Antileishmanial activity of amides from Piper amalago L. derivative, and synthetic analogs

DAG Cortez ¹, VS Carrara ¹, LZ Serra ¹, IG Demarchi ², MVC Lonardoni ², L Cardozo-Filho ³, EF Cunha-Júnior ⁴, EC Torres-Santos ⁴, AG Corrêa ⁵, JL Monteiro ⁵, LER Cortez ⁶

¹Departamento de Farmácia
²Departamento de Análises Clínicas
³Departamento de Engernharia Química, Universidade Estadual de Maringá, Maringá, PR
⁴Instituto Oswaldo Cruz, FIOCRUZ, Rio de Janeiro
⁵Departamento de Química, UFSCar, São Carlos
⁶Cesumar, Avenida Guedner, 1610 Maringá – PR, Brazil

Congress Abstract

Amides (1–2) were isolated from the chloroform extract of Piper amalago L. leaves. A derivative (3) and synthetic analogs (4–6) were prepared and all the compounds were tested against the promastigote and intracellular amastigote forms of Leishmania amazonensis.
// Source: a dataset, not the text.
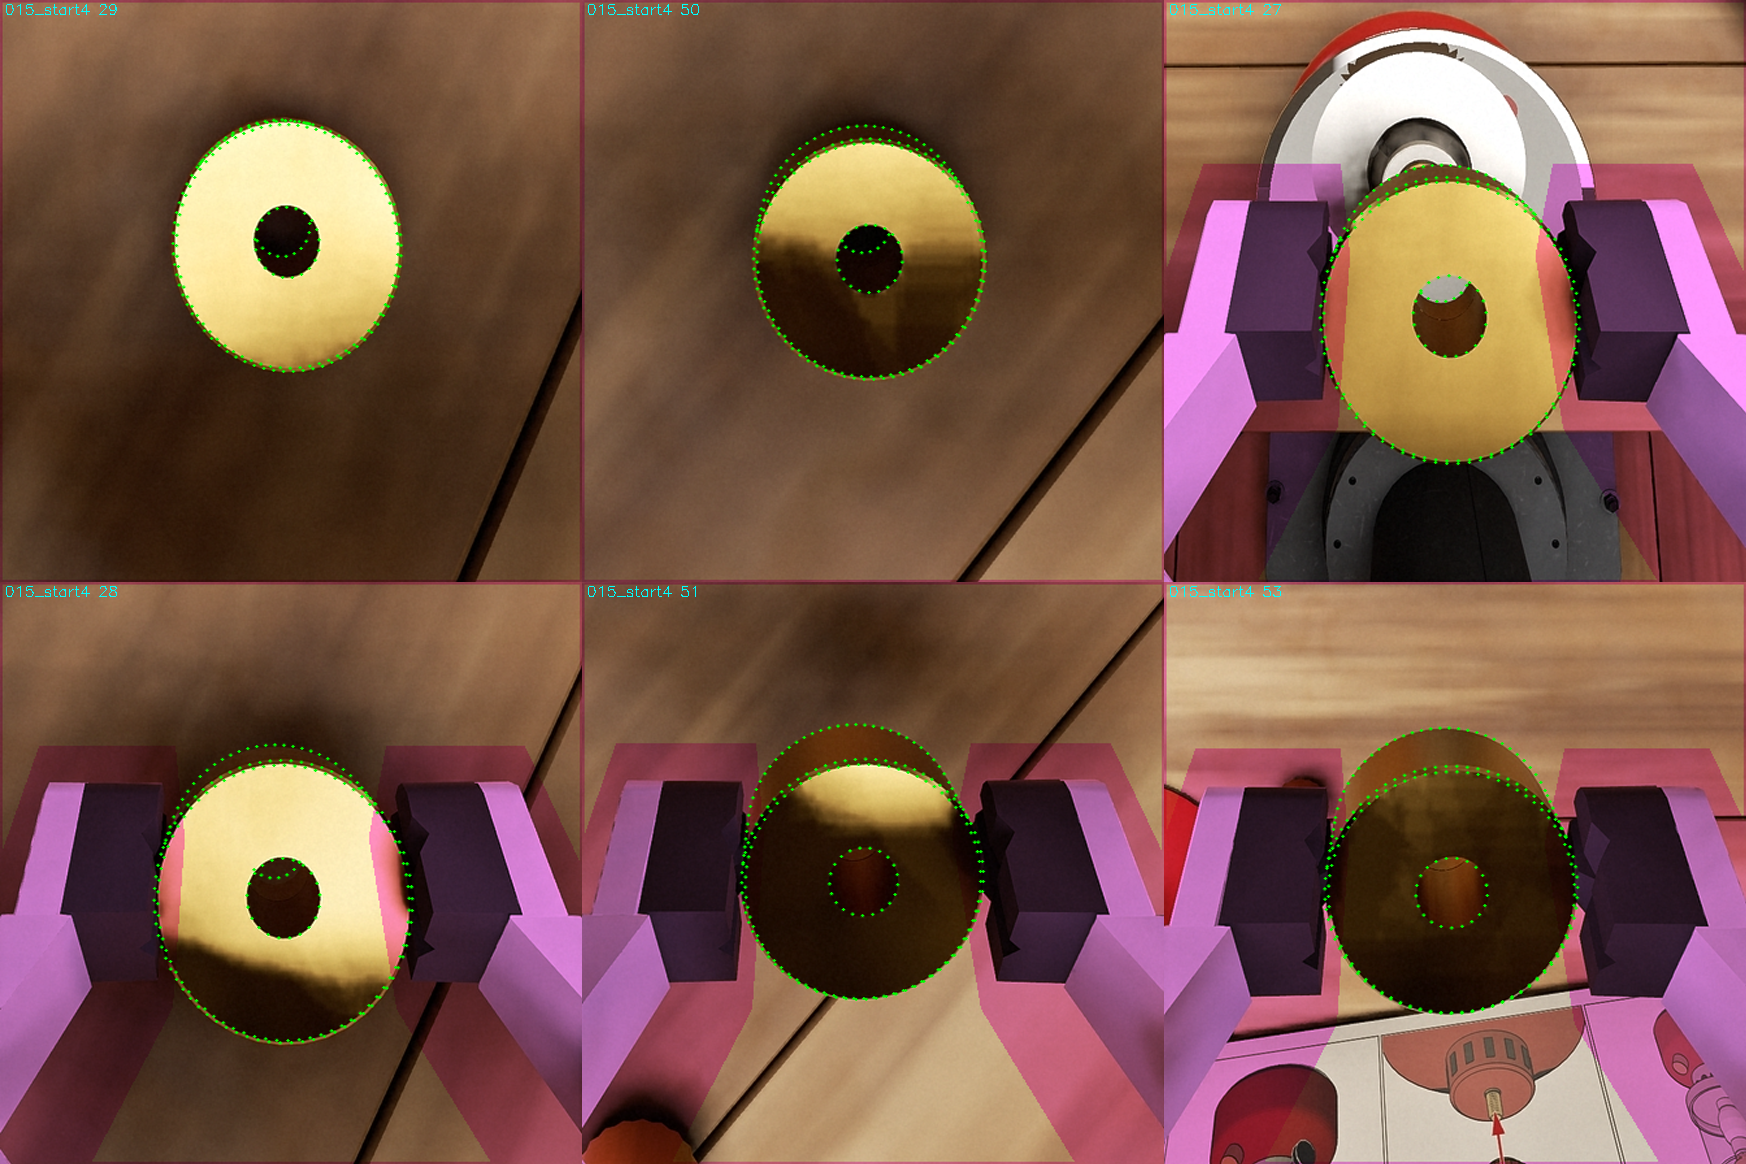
The cytotoxicity toward the J774A1 macrophages and the ability to induce nitric oxide production were also investigated. Compound 2 was the most active of all the compounds against the promastigote and intracellular amastigote forms with IC₅₀ values of 15µM and 14.5µM, respectively. None of the compounds modulated the production of nitric oxide, suggesting a direct mechanism of action on Leishmania.